Alumna Says We Must 'Get Past the Talk' in 2022 to Move Needle on Computing Equity
If anyone is well-poised to provide insight on potential technology trends for 2022, it’s Kathy Pham. Along with being a Georgia Tech alumna (CS 07, MS CS 09) and a member of the College of Computing advisory board, Pham is the Deputy Chief Technology Officer for the Federal Trade Commission, a position she started last year.
With a distinguished career dedicated to advancing ethics and responsibility in computer science and technology, we were thrilled when she agreed to answer a few questions as part of our What's Next in Tech for 2022 survey.

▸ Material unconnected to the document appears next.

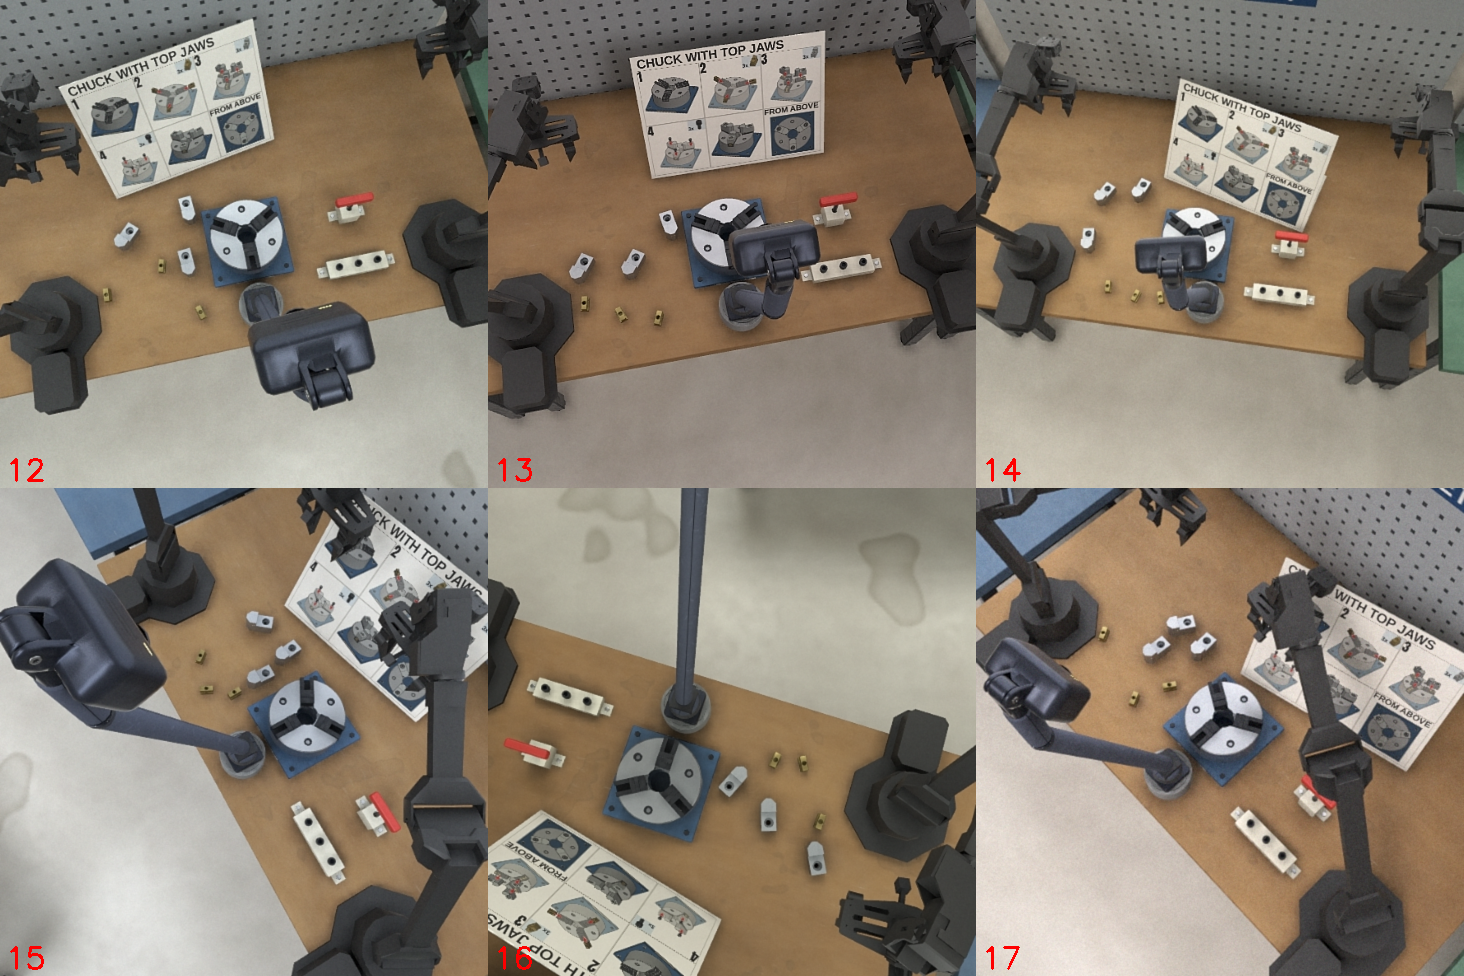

Q: What will be some of the big technology stories in 2022?
Kathy Pham: One of the big stories I see playing out over the next year and beyond will be a growing focus on the role technology plays in crises and big events like the pandemic and ongoing Covid variants, an uncertain economy, and the upcoming election cycle. I think this added scrutiny will be beneficial as we continue to push toward building more transparent and effective technologies rooted in a better understanding of our society and how individuals use and are affected by various technologies.
Q: Where do you see the biggest opportunities for entrepreneurs in the new year?
KP: I think tremendous opportunity exists for entrepreneurs in 2022 who are willing to consider what it really means to "change the world" and "scale tech." Because we now have precedent and research that can help entrepreneurs build better tech companies, the demand for new standards and safeguards will accelerate across applications and industries to ensure new and evolving technologies don’t change the world for the worse.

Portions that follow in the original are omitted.